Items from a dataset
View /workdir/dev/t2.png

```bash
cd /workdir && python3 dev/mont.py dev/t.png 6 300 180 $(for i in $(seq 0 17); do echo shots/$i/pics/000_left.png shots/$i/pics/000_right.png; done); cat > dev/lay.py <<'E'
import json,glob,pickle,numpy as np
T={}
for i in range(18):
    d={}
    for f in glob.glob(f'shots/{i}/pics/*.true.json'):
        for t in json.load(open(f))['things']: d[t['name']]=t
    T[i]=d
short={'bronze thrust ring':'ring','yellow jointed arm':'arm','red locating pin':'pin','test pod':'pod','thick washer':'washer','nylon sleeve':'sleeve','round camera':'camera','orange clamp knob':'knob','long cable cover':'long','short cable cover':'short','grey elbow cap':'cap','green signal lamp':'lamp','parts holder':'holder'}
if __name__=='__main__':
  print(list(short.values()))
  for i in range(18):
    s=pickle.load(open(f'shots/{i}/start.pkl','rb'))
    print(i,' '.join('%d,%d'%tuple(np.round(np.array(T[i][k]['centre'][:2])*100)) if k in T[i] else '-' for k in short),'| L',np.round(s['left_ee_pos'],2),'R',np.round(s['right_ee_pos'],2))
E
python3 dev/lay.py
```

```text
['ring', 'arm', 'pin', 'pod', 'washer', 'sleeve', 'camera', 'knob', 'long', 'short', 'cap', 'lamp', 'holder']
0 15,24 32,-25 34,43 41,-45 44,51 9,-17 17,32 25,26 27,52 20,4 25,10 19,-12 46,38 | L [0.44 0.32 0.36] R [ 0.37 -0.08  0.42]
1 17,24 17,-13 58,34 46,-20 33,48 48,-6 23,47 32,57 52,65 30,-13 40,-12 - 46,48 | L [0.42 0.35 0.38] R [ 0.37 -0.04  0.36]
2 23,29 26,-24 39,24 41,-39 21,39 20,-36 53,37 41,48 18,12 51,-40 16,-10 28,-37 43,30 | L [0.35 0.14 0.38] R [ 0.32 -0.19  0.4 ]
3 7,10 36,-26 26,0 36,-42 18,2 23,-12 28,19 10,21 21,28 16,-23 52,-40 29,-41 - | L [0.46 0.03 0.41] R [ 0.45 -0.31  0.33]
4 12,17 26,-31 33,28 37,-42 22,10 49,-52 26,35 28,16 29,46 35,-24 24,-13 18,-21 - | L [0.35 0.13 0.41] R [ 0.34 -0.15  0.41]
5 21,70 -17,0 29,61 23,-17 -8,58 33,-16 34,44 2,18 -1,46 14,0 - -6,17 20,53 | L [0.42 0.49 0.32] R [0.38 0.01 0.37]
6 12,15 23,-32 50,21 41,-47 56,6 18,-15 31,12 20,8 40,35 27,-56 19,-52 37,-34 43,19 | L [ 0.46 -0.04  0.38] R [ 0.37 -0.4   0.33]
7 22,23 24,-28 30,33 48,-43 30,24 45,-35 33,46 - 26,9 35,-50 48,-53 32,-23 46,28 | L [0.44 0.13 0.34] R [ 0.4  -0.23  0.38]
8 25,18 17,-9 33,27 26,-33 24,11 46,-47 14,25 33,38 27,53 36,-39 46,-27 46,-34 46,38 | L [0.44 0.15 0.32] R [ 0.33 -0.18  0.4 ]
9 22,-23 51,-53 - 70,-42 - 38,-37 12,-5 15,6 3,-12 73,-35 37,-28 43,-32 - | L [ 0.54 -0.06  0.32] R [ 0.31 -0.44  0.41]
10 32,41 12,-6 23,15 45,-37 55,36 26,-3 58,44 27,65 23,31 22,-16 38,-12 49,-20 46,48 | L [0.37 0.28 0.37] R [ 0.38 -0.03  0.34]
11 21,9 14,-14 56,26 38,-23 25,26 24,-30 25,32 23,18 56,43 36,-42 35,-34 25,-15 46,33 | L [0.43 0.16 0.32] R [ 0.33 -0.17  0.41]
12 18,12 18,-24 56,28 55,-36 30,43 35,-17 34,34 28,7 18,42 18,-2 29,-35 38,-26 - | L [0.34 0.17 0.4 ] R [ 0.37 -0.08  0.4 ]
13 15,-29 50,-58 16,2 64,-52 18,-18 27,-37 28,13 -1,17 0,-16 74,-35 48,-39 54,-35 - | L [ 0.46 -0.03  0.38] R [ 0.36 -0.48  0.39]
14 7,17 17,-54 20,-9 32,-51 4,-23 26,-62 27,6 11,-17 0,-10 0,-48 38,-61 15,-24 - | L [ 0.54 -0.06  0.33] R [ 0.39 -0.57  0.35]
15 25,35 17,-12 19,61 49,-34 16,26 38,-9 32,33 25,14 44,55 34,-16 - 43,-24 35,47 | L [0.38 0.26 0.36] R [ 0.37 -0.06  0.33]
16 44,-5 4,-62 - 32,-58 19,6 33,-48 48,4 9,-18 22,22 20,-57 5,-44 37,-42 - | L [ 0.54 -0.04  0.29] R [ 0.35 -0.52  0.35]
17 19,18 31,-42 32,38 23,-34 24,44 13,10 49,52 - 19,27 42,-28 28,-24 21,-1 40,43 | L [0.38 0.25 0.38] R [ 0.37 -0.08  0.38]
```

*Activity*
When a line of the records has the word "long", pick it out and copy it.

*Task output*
short={'bronze thrust ring':'ring','yellow jointed arm':'arm','red locating pin':'pin','test pod':'pod','thick washer':'washer','nylon sleeve':'sleeve','round camera':'camera','orange clamp knob':'knob','long cable cover':'long','short cable cover':'short','grey elbow cap':'cap','green signal lamp':'lamp','parts holder':'holder'}
['ring', 'arm', 'pin', 'pod', 'washer', 'sleeve', 'camera', 'knob', 'long', 'short', 'cap', 'lamp', 'holder']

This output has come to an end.